- Directed by: Bob Williams
- Written by: Douglass Stewart
- Produced by: Bob Williams Gary Lewis
- Starring: Erik Hickenlooper Cori Jacobsen Davison Cheney Bart Hickenlooper
- Music by: Lex de Azevedo
- Distributed by: Fieldbrook Entertainment
- Release date: 1989;
- Country: United States
- Language: English

= Saturday's Warrior =

1989 American film

Saturday's Warrior is a religious-themed musical written by Douglass Stewart and Lex de Azevedo about a family who are members of the Church of Jesus Christ of Latter-day Saints (LDS Church).

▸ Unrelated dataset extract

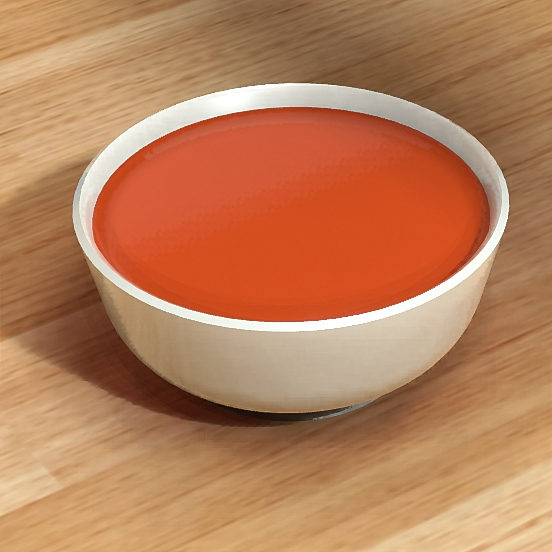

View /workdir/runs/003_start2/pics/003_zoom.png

The musical tells the story of a group of children that are born into a Latter-day Saint family after making various promises in the premortal life. Two of the children, Jimmy and Julie, encounter personal struggles that help them rediscover and fulfill their foreordained missions in life. Although no explicit time frame is given in the dialogue, certain contextual clues (in particular, a song that references the Zero population growth movement) suggest that the story takes place in the then-current and then-recent period of the late 1960s or early '70s, similar to other religious musicals such as Godspell and Jesus Christ Superstar.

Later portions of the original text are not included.